Une magnifique réception nous était préparée à Yuen-kiang : les mandarins étaient aux portes de la ville en grande tenue ; deux cents soldats ou porteurs de bannières de toutes couleurs formaient la haie sur notre passage ; l’artillerie tonna, la musique se fit entendre. Nous traversâmes une rue interminable où la population s’entassait à flots pressés ; devant nous cheminaient de nombreux gamins portant sur le dos d’énormes écriteaux sur lesquels était inscrit un compliment de bienvenue. On nous logea dans une belle pagode bâtie sous Khang-hi, et située à l’extrémité nord de la ville. Yuen-kiang, quoique ville de second ordre, forme une circonscription indépendante qui relève directement de Yun-nan. Il y a dans les environs un grand nombre de Thai, que les Chinois appellent Pa-y : ce sont les anciens habitants du Muong Choung, nom que portait le territoire de Yuen-kiang, avant la conquête chinoise. Les Pa-y deviennent de plus en plus nombreux et presque indépendants quand on se rapproche de la frontière du Tong-king. Les Chinois les citent toujours les premiers quand ils énumèrent les sauvages de la contrée ; après les Pa-y, viennent les Ho-nhi, les Ka-to, les Chauzou, les Pou-la, les Lope, les Lolos. Les dialectes de ces dernières tribus diffèrent peu et dérivent d’une même langue.

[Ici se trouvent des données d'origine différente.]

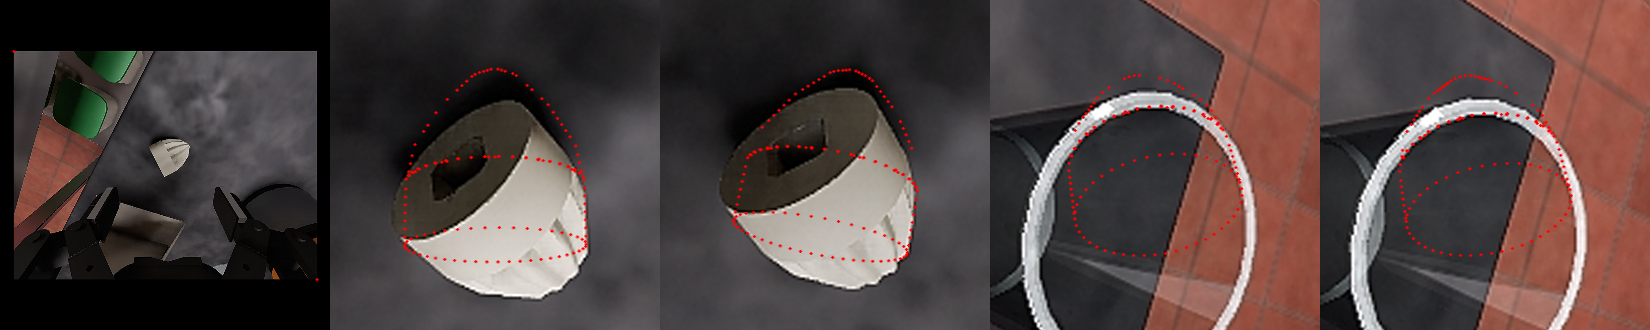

Les Lolos sont peut-être ceux dont le langage s’éloigne le plus des autres : il paraît se rapprocher de celui des Kouys de la rive droite du fleuve[2].

Les femmes Pa-y portent autour du cou une sorte de collier haut de trois doigts environ et composé d’une étoffe rouge ou noire sur laquelle de petits clous d’argent forment des dessins. On croirait voir de loin le collier hérissé de pointes d’un bouledogue. Une sorte de plastron, agrémenté de la même manière, s’étale sur la poitrine. Des boucles d’oreilles, d’un travail fort délicat, figurent tantôt des cercles, le plus souvent un anneau supportant un petit plateau carré auquel sont attachées une foule de pendeloques ; de longues épingles de tête, aux extrémités desquelles pendent avec profusion ces mêmes pendeloques, complètent les ornements du costume qui sont exclusivement en argent, et d’où les pierres, le verre, les perles sont exclus. Rien de plus élégant en somme que les jeunes

  1. Voy. Atlas, 2e partie, pl. XXXVI, le panorama du fleuve et de la ville de Yuen-kiang.
  2. Voy. les vocabulaires donnés à la fin du second volume.